Taxpayers are required to provide documentation on request. This may occur as part of a risk review or audit. Typically, taxpayers will be given a period of two months from the receipt of the request to provide documentation.

Local management responsibility

It remains the responsibility of local management to ensure a company's transfer prices are in accordance with the arm's length standard. In our experience, local management are best placed to review and confirm the factual accuracy of the local file. This step is essential where the file has been initially prepared by an overseas entity.

If we make transfer pricing adjustments, the quality of supporting documentation will be a key factor in determining the extent to which penalties might apply. A failure to prepare adequate transfer pricing documentation or acceptance of pricing that is clearly inappropriate could result in a 40% shortfall penalty for gross carelessness if apparent problems involving material associated party transactions are simply brushed over lightly or even ignored.

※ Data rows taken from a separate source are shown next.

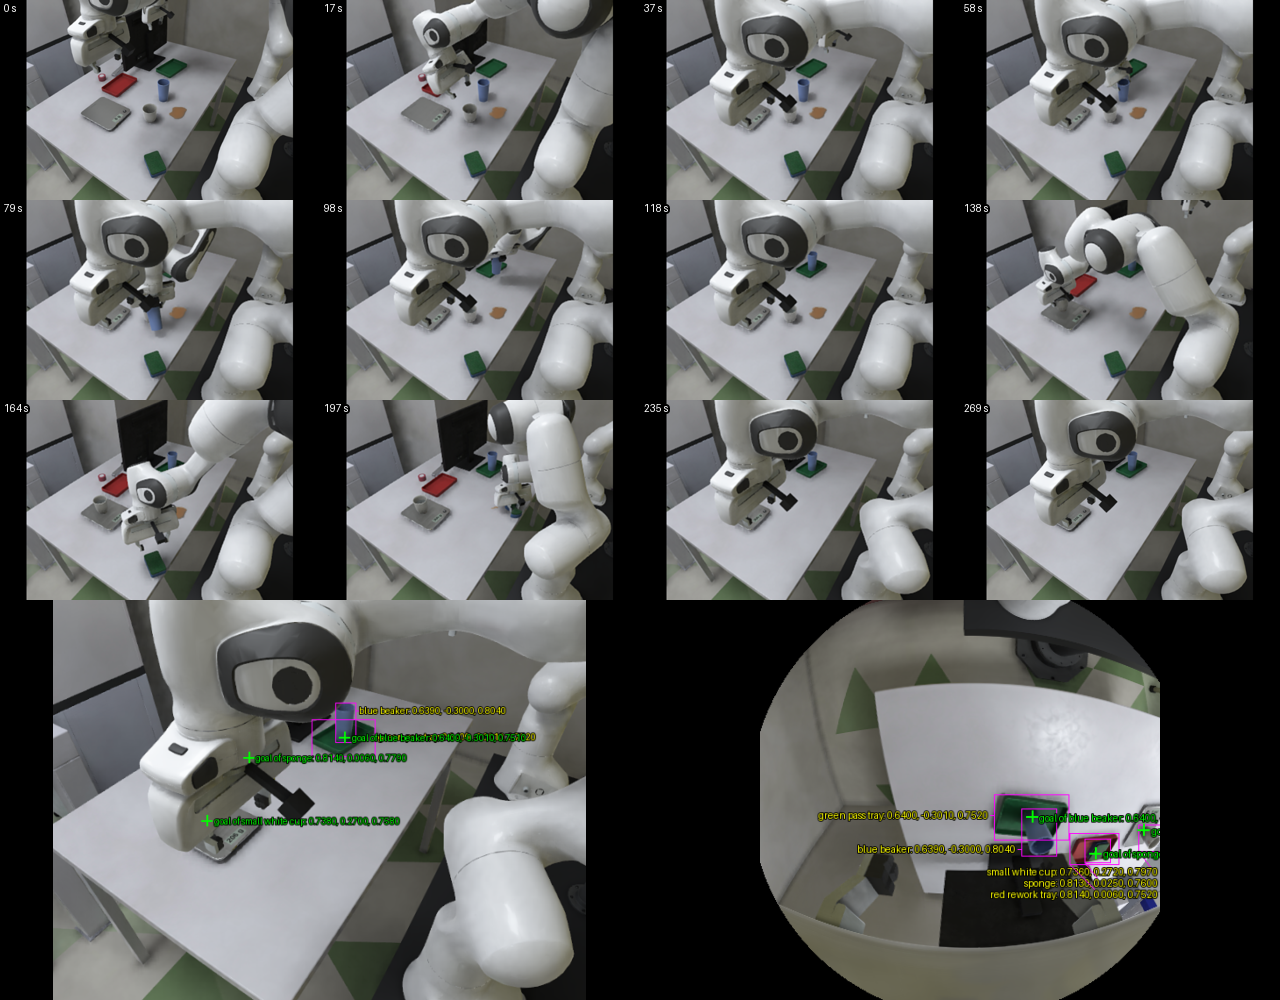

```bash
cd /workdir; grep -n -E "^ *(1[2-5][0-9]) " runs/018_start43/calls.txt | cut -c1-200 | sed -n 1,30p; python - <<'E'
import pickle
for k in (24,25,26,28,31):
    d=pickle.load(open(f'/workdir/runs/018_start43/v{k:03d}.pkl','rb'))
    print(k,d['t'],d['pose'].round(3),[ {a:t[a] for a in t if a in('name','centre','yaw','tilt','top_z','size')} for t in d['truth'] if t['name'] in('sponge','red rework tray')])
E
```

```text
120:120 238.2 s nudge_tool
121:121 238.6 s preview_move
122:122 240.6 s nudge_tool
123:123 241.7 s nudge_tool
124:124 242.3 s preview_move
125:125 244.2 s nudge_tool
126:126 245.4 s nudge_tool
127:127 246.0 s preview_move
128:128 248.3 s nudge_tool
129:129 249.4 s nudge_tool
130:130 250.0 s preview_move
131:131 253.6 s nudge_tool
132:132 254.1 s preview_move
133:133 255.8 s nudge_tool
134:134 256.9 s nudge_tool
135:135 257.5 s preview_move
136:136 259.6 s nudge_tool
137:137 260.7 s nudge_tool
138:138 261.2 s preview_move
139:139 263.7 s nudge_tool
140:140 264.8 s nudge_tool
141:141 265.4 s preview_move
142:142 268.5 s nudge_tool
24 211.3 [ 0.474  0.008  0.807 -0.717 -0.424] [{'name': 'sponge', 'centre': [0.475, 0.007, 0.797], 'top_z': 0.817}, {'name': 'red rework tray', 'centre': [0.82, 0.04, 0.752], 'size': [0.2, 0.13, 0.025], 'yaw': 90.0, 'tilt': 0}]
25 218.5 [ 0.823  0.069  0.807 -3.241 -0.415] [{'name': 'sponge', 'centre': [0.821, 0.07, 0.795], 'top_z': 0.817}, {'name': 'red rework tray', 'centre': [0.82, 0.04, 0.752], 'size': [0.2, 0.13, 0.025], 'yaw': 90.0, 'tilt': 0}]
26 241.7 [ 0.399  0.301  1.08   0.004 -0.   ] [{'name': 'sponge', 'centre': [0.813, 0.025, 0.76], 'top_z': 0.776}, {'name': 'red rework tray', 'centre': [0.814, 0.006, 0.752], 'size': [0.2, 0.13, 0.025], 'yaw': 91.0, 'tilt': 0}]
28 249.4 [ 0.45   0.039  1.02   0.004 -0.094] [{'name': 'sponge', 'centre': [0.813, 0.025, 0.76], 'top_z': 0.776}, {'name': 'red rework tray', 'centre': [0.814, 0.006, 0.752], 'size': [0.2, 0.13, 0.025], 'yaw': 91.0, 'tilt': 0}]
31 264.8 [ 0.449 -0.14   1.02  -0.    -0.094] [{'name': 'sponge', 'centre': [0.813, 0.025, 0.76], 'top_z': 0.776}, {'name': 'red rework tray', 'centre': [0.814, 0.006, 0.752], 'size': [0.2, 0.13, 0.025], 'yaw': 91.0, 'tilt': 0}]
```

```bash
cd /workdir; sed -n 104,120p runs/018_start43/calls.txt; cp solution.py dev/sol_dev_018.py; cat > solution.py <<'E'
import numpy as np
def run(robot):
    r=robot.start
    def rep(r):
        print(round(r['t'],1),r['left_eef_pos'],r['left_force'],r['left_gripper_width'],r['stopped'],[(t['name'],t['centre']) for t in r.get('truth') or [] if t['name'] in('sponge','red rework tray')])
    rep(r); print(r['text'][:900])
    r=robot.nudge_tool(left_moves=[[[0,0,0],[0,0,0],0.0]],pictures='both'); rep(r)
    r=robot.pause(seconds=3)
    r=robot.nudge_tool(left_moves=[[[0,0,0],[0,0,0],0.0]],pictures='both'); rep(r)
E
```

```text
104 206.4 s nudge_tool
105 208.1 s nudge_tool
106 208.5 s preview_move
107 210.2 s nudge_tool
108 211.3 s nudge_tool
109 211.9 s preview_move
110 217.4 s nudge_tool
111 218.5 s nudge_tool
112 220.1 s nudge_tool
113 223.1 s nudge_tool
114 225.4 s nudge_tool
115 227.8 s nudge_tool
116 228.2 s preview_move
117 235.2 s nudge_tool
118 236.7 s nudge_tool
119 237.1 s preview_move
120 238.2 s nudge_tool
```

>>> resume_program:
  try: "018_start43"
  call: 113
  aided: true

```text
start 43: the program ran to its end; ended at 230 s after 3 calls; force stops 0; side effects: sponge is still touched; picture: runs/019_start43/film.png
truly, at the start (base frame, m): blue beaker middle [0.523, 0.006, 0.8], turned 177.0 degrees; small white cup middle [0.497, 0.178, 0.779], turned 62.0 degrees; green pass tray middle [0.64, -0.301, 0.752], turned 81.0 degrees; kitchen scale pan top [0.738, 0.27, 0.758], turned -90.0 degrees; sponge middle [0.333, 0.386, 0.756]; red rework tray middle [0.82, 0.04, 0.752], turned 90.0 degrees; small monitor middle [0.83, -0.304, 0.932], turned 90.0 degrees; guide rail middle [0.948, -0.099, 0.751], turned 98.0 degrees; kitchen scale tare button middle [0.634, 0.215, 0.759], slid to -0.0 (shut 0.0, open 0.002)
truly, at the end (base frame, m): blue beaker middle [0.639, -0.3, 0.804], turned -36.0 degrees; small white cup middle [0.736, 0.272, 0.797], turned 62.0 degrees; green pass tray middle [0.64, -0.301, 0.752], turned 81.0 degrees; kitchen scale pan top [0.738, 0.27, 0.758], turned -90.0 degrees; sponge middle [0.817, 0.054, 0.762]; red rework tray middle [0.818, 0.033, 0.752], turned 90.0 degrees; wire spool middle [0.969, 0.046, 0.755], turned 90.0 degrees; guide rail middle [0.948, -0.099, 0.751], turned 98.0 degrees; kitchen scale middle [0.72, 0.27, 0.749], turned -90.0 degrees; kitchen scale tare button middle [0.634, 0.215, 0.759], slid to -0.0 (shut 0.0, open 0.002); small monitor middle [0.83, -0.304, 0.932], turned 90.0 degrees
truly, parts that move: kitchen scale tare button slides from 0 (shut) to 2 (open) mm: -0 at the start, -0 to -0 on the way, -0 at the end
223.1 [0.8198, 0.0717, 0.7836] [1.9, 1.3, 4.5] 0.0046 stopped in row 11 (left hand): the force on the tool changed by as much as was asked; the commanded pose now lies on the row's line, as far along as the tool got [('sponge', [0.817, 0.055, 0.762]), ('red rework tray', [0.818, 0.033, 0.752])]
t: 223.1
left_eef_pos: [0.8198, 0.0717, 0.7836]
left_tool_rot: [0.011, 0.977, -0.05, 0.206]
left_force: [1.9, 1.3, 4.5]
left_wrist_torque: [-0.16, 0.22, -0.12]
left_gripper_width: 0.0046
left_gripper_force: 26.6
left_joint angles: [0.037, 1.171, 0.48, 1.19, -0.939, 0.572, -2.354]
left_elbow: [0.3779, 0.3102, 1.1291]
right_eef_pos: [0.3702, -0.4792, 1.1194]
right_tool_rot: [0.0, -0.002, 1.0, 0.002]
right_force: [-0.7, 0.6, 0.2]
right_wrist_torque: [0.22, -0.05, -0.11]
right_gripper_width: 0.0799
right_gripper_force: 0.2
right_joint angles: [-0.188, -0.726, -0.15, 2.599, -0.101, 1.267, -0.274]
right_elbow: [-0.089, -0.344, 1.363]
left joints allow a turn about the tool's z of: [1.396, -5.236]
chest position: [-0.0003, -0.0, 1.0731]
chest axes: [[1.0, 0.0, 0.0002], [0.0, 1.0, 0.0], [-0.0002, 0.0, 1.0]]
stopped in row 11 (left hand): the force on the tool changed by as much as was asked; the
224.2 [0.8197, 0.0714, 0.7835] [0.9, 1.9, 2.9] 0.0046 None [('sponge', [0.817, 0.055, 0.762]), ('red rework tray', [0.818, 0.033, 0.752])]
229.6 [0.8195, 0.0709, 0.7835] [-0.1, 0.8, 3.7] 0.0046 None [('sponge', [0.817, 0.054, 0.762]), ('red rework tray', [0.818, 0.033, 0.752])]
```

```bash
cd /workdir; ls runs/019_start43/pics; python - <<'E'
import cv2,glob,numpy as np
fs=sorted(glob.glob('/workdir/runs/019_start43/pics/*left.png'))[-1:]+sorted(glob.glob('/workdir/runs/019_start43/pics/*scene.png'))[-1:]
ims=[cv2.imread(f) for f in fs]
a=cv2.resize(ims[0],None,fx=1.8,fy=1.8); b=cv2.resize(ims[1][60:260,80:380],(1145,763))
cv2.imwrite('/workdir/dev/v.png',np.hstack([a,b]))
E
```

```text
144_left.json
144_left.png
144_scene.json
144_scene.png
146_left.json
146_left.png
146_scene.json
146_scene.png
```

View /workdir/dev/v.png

Good documentation packages

The quality of documentation prepared by multinationals can vary considerably. In our opinion, good documentation packages should include:

  • a detailed discussion of the facts (analysis of functions, risks and assets - especially intangibles)
  • industry analysis (to put the taxpayer's facts in the context of its industry), especially identifying the key profit drivers, performance of major competitors, and where the value added arises for the company
  • careful consideration of associated party transactions (each category should be examined separately)
  • a discussion as to the efforts made to find internal comparables (are there no sales or purchases whatsoever involving unrelated parties?)
  • reasoning as to the selection of the best pricing method available
  • full details as to the comparables search undertaken (database utilised, criteria employed, accept/reject list including reasons for rejection)
  • an analysis of why the companies selected are indeed comparables
  • an unadjusted income statement for each comparable with adjustments explained in detail
  • a cross-check using at least a second profit level indicator (for example, if an EBITE/sales yardstick has been applied, then a return on operating expenses cross-check should be carried out for a distributor or a return on assets calculated for a manufacturer) - if one methodology produces a result that is significantly different to another it is not sufficient to simply assert that one method is preferable without exploring why those results are different
  • conclusions, including sanity checks to demonstrate commercial realism
  • copies of all inter-company agreements as well as the local and global corporate structures.

Common errors

Preparation of good transfer pricing documentation requires judgement as to the critical elements for inclusion relevant to the specific facts and circumstances of the case. Unfortunately, we have seen several cases where the documentation has not adequately reflected the facts and circumstances. Some of the common issues we have seen include:

Absence of basic building blocks

Understanding your business, including its legal structure and the terms of its contracts, is fundamental to any transfer pricing analysis. We have seen several cases where these building blocks have been absent. Examples include:

  • confusion as to whether the entity in focus was a subsidiary or a branch
  • failure to identify all parties to cross-border transactions
  • contracts either not being read or simply misunderstood
  • poor analysis of the nature of agency (in particular, the actions and contractual obligations of agent and principal).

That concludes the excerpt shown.